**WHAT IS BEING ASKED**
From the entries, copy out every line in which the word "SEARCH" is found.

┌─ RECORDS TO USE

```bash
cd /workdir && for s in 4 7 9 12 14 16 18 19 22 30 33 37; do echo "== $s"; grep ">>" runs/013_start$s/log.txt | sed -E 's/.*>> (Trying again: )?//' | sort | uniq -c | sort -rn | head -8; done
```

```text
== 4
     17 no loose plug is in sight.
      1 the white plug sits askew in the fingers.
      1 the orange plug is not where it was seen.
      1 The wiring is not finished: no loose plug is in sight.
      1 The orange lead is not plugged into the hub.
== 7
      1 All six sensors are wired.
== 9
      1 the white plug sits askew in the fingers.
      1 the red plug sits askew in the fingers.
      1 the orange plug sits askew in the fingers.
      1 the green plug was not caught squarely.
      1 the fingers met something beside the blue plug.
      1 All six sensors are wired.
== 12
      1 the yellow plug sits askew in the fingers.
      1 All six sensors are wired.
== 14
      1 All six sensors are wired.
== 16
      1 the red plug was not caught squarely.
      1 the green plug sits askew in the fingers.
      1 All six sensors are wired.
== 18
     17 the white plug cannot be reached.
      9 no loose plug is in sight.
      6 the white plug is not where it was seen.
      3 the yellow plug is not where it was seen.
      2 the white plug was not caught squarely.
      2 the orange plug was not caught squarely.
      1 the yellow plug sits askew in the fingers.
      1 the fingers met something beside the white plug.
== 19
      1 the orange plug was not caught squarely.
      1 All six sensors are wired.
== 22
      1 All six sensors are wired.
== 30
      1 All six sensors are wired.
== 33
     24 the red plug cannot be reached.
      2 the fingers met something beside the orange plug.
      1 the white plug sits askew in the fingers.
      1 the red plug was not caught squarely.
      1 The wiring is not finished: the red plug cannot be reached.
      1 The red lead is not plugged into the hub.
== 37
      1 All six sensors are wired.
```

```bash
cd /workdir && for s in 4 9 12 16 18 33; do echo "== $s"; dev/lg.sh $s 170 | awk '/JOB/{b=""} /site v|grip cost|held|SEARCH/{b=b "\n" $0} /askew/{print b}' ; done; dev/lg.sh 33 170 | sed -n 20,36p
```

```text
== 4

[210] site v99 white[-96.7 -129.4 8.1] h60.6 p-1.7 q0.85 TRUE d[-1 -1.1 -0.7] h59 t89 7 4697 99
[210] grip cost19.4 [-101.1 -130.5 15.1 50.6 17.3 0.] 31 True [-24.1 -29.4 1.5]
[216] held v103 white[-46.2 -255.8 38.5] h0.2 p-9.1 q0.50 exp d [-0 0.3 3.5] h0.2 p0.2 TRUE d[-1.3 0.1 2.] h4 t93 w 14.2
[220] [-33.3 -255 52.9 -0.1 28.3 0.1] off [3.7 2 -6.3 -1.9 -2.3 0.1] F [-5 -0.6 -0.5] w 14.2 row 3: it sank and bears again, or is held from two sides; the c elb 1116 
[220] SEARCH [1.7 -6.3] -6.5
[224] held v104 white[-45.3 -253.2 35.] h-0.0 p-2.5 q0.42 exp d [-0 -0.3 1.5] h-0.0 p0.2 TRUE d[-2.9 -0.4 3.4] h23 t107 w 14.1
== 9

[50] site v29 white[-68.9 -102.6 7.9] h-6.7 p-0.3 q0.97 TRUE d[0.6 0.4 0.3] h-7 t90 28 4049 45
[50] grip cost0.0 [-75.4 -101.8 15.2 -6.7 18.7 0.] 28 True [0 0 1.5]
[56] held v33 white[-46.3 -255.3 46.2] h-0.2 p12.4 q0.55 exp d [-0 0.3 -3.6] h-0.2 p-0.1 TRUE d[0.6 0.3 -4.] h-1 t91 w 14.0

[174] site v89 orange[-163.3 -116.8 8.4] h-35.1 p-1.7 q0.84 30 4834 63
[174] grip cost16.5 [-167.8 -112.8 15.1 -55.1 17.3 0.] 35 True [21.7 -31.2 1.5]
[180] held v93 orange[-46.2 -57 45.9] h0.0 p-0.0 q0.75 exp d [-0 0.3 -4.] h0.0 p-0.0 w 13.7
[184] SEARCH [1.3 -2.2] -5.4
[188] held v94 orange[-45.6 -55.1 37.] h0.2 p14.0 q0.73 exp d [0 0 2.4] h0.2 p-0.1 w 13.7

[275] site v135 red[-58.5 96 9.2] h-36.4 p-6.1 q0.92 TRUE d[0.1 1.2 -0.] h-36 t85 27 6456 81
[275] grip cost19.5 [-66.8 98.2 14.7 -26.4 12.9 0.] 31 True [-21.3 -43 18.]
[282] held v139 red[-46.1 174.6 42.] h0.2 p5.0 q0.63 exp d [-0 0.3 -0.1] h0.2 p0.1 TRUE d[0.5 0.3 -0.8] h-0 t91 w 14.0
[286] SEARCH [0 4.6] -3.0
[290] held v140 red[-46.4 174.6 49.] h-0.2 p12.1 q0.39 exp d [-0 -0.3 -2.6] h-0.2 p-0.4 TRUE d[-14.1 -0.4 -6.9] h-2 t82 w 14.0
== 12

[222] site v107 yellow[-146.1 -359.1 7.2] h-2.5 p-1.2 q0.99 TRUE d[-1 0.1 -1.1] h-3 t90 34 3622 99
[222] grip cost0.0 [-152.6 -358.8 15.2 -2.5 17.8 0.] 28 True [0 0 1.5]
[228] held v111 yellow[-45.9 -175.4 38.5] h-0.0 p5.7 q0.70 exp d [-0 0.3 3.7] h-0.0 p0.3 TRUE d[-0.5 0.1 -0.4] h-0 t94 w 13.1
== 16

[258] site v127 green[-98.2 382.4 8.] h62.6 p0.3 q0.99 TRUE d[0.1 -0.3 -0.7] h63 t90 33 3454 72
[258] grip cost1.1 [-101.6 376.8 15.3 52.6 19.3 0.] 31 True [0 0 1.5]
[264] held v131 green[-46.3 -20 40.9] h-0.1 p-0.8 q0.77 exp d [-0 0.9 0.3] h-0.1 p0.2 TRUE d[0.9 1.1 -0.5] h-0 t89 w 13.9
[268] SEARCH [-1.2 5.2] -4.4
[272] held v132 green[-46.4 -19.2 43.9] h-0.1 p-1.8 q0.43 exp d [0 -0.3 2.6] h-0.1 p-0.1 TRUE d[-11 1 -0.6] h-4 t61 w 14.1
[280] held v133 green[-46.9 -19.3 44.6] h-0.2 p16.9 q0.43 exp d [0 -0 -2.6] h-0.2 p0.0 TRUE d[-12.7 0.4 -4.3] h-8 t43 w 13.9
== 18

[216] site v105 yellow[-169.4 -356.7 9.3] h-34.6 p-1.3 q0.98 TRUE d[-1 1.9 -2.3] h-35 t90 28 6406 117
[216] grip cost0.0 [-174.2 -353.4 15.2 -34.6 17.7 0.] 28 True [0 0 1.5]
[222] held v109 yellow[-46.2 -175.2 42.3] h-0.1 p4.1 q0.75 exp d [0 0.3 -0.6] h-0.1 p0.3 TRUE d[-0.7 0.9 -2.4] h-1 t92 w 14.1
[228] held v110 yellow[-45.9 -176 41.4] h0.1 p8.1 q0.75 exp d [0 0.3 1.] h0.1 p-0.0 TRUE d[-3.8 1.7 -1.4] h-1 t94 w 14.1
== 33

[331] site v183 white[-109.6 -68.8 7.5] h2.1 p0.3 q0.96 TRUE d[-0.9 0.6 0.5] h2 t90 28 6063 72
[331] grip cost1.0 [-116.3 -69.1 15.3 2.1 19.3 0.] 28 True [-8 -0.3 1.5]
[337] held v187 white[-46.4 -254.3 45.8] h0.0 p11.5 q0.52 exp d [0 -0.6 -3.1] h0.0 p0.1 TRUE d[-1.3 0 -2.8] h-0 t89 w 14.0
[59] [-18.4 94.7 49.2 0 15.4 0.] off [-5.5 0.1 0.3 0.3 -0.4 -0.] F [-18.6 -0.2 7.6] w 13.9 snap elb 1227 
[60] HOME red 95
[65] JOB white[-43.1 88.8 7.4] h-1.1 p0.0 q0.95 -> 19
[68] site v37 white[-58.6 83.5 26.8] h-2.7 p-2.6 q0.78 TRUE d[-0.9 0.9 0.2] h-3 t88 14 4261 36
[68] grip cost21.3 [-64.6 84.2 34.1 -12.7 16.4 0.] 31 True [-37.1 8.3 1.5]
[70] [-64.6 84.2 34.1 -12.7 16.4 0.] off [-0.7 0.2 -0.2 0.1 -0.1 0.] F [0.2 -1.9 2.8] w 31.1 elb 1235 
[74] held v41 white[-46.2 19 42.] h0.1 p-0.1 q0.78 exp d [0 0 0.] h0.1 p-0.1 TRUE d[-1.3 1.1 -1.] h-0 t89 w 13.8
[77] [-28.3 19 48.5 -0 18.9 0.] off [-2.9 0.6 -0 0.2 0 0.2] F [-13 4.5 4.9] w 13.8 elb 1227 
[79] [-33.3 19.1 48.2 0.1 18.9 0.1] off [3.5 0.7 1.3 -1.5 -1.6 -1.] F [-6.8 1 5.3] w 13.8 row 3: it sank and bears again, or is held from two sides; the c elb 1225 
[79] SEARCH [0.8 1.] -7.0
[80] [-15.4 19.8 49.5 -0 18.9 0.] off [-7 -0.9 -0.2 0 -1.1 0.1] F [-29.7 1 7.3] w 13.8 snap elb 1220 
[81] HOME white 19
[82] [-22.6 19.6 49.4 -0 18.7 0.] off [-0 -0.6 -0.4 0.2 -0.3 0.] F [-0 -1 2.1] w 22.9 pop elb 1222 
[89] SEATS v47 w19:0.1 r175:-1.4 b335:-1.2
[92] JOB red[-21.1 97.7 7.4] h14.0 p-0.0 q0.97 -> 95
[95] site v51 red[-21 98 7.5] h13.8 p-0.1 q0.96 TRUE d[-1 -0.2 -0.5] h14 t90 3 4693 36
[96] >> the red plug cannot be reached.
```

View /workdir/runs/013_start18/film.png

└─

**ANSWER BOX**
cd /workdir && for s in 4 9 12 16 18 33; do echo "== $s"; dev/lg.sh $s 170 | awk '/JOB/{b=""} /site v|grip cost|held|SEARCH/{b=b "\n" $0} /askew/{print b}' ; done; dev/lg.sh 33 170 | sed -n 20,36p
[220] SEARCH [1.7 -6.3] -6.5
[184] SEARCH [1.3 -2.2] -5.4
[286] SEARCH [0 4.6] -3.0
[268] SEARCH [-1.2 5.2] -4.4
[79] SEARCH [0.8 1.] -7.0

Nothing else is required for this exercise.